Secondo Zavala, è stato nel 1990 che la parola «capo» ha iniziato ad essere usata più frequentemente nei rapporti sul traffico di droga in Messico, in particolare quelli pubblicati negli Stati Uniti. Secondo il politologo M. Delal Baer, le storie di droga pubblicate sul New York Times, sul Washington Post e sul Wall Street Journal sono passate da 338 nel 1991 a 538 nei primi mesi del 1997.
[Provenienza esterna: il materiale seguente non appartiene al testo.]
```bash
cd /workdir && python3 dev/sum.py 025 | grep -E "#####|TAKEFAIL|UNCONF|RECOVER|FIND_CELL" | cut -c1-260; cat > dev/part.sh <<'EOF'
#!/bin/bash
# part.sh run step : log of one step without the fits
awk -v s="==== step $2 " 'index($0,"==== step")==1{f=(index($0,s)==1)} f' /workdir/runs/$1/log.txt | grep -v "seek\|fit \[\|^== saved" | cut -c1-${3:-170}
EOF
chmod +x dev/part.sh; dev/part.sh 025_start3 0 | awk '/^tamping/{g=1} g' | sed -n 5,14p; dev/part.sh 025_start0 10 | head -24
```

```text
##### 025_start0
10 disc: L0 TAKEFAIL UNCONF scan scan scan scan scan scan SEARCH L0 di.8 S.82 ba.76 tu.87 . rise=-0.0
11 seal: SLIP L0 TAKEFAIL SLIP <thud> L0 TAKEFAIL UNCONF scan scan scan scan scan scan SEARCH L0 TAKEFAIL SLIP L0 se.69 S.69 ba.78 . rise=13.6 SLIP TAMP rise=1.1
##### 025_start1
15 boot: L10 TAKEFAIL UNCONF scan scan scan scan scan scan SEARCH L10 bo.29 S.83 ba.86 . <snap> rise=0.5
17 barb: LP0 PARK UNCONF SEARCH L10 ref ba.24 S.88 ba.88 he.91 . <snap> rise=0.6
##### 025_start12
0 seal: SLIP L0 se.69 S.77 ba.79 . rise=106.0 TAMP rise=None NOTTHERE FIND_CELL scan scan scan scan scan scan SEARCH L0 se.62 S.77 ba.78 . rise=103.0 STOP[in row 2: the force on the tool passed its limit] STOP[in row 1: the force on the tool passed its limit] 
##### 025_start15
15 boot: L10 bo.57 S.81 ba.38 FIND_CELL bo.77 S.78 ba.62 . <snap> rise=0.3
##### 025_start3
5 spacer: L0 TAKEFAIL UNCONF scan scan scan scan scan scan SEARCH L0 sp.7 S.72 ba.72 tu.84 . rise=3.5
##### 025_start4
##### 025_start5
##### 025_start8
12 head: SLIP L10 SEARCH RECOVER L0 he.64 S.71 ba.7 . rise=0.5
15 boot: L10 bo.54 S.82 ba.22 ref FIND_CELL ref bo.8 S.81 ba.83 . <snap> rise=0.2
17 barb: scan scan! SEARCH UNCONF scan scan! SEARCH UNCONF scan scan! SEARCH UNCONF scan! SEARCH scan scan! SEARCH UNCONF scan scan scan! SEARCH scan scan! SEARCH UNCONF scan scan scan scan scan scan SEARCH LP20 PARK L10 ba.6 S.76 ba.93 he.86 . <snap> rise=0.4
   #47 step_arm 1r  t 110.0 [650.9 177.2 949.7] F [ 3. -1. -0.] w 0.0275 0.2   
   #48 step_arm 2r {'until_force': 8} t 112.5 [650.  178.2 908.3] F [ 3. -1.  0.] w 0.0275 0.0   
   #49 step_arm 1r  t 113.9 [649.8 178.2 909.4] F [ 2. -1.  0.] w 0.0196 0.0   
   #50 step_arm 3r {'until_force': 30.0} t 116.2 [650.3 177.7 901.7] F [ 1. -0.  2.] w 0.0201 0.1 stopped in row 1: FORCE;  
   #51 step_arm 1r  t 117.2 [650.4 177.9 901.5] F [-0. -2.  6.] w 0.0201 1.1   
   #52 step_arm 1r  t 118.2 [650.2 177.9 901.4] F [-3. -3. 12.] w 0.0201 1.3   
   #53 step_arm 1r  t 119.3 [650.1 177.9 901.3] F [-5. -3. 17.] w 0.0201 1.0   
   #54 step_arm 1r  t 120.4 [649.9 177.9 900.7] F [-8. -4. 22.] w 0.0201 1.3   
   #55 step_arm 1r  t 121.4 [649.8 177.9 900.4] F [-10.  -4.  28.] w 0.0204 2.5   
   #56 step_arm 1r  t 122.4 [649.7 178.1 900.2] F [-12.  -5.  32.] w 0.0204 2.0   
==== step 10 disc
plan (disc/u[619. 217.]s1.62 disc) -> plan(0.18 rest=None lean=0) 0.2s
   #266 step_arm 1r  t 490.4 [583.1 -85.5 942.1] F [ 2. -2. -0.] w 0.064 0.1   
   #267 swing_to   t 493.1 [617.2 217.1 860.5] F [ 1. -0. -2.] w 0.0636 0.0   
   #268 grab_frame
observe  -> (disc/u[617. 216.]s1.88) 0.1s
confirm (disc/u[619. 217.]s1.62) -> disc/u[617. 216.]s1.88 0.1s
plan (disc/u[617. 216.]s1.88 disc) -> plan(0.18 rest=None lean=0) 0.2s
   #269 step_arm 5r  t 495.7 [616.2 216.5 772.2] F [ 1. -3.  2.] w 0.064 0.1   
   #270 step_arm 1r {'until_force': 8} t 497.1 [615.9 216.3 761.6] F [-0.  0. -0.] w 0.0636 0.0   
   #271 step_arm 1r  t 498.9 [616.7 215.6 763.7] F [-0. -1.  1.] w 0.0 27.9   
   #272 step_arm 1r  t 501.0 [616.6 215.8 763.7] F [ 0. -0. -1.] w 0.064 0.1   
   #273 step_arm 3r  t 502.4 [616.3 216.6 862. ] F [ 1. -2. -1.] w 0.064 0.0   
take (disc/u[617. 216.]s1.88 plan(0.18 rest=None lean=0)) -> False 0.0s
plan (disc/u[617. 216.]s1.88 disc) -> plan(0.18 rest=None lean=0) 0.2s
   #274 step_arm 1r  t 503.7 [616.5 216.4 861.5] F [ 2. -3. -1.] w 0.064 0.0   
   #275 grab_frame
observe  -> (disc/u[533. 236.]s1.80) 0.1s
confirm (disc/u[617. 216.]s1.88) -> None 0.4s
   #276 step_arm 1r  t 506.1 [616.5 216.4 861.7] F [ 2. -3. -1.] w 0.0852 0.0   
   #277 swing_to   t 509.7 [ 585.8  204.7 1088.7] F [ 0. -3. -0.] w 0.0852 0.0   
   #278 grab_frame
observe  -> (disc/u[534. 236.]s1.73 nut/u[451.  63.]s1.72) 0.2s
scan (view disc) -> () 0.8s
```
Ciò era dovuto, in parte, alla notorietà che il cartello Juarez stava iniziando a guadagnare nei media. Secondo Oswaldo Zavala, Carillo Fuentes fu il primo trafficante di droga concepito «come oggetto centrale della nuova dottrina della sicurezza nazionale», tanto che l'unico trafficante messicano in quel momento che poteva essere identificato come il modello più vicino della razza del 1997 era proprio Il Signore dei Cieli.
Tuttavia, dopo la morte di Carrillo Fuentes (precisamente nel 1997, quando sono stati pubblicati la canzone e l'album di Los Tigres del Norte) il «'capo dei capi' dipende piuttosto da una fluidità nominale che si riferisce a un 'narco' come a tutti i 'narcos' prima e dopo di lui», sottolinea Zavala. Da allora, la parola Capo dei Capi è stata riconfigurata innumerevoli volte e attribuita a vari trafficanti di droga: dal noto Miguel Ángel Félix Gallardo, a più recentemente Ismael «El Mayo» Zambada, secondo il giornalista Diego Enrique Osorno.
Ma prima di essere attribuito a un particolare criminale, la parola «capo» nel campo del traffico di droga viene utilizzata, principalmente, nel discorso delle autorità federali come un modo per designare una figura criminale che viola la sicurezza nazionale di un paese (in questo caso il Messico), sottolinea anche professore di cultura presso la City University di New York (CUNY).
Così, nella narrativa sulla sicurezza, la parola ha origine dai discorsi ufficiali delle autorità di sicurezza che l'hanno fatta circolare nei media durante la cosiddetta guerra alla droga in modo che fosse integrata nell'immaginario collettivo della società. In questo modo, Amado Carrillo Fuentes, all'epoca, fu descritto come quel «capo dei capi».
Tuttavia, d'altra parte, c'è un'ambiguità nell'attribuzione della figura «Capo dei capi», in modo che il suo significato sia polisemico, in modo che il leader di un cartello possa ricoprire quella posizione, così come potrebbe un attore professionista o politico. «Il concetto, senza essere legato a nessun personaggio reale in alcun modo decisivo, può essere riattivato ancora e ancora con il volto di qualsiasi trafficante o figura politica», spiega Zavala.
Secondo l'origine del suo uso, la parola «capo dei capi» «disautorizza la sovranità politica del Messico» integrando nella narrativa sulla sicurezza nazionale un trafficante autorizzato che ha superato i più alti livelli di governo. Nel corso del tempo, le rappresentazioni culturali del traffico di droga hanno usato questo concetto per riferirsi a questo o quel trafficante di droga che ha sottoposto lo Stato al proprio ordine. «In una qualsiasi delle sue versioni, lo Stato appare superato, violato e sottomesso», conclude Oswaldo Zavala.